Sie liefen zurück zum Kaugummiautomaten. Die Schatten waren noch da und spielten Fangen.
Lena fragte: „Habt ihr die Barriere berührt?“
Die Schatten schüttelten die Köpfe. „Nein! Wir haben nur gespielt. Wir sind freundlich!“
Mia schaute auf den Boden. Sie entdeckte kleine, glitzernde Steine. Sie hob einen auf und spürte ein warmes Kribbeln.
„Vielleicht brauchen wir diese Steine, um die Barriere zu reparieren!“, rief Mia.
Die Schatten hüpften aufgeregt. „Ja! Die Steine kommen aus unserer Welt. Sie sind voller Magie!“
Kapitel 4: Die Barriere wird wieder stark
Lena, Mia und die freundlichen Schatten sammelten alle glitzernden Steine ein. Sie legten sie vorsichtig an den Rand der Barriere. Dabei sangen sie ein leises Lied, das Mia erfunden hatte:
„Bunter Stein, sei nicht allein,
leuchte hell, beschütze schnell!“
Immer wieder sangen sie das Lied. Die Steine begannen zu leuchten, erst ein wenig, dann immer heller. Die Barriere wurde wieder bunt und stark. Sie funkelte wie ein Regenbogen nach dem Regen.
Lena war sehr glücklich. „Die Barriere ist wieder stark! Wir haben es geschafft!“
Mia klatschte in die Hände. „Gemeinsam sind wir stark!“
Die Schatten tanzten fröhlich und riefen: „Danke! Wir sind froh, dass wir helfen durften!“
Lena sagte zu den Schatten: „Ihr dürft immer spielen kommen, solange ihr freundlich und vorsichtig seid.“
Die Schatten nickten. „Wir passen auf! Wir helfen euch, wenn ihr uns braucht!“
Von diesem Tag an waren Lena und Mia nicht mehr allein. Sie hatten neue Freunde gefunden. Die Barriere war sicher, die Stadt war sicher. Ihr Viertel blieb voller Magie und Technik, voller Abenteuer und voller Freude.

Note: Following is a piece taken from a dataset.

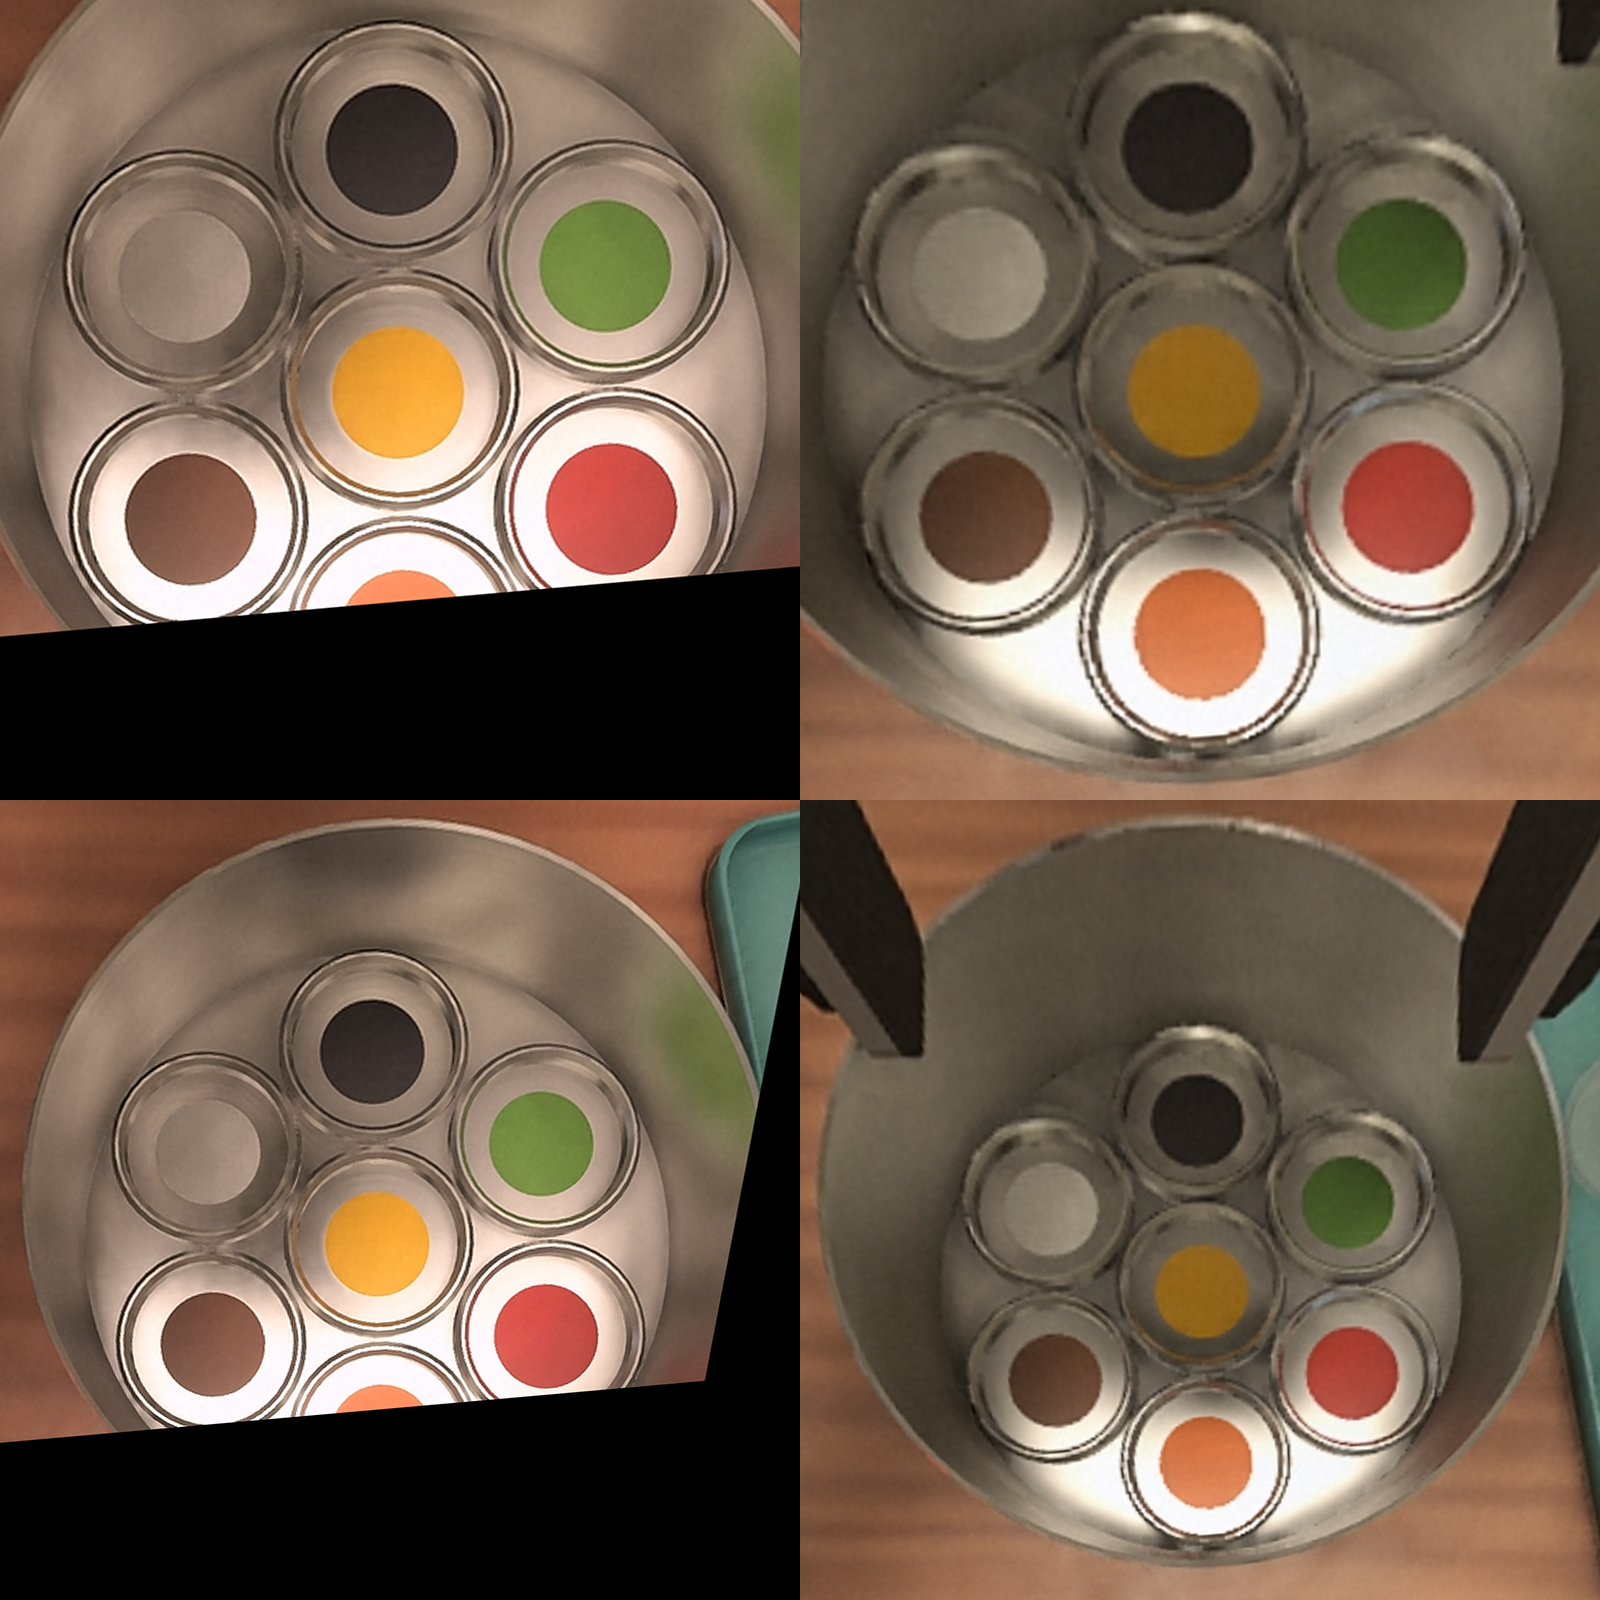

Jeden Tag schauten Lena und Mia nach der Barriere. Sie sammelten Steine, sangen ihr Lied und freuten sich über ihre magischen Freunde. Sie wussten: Solange sie zusammen waren, war alles gut.
Und die Barriere? Sie leuchtete, Nacht für Nacht, Tag für Tag, und schützte die Stadt – mit ein bisschen Magie, ein bisschen Technik und ganz viel Freundschaft.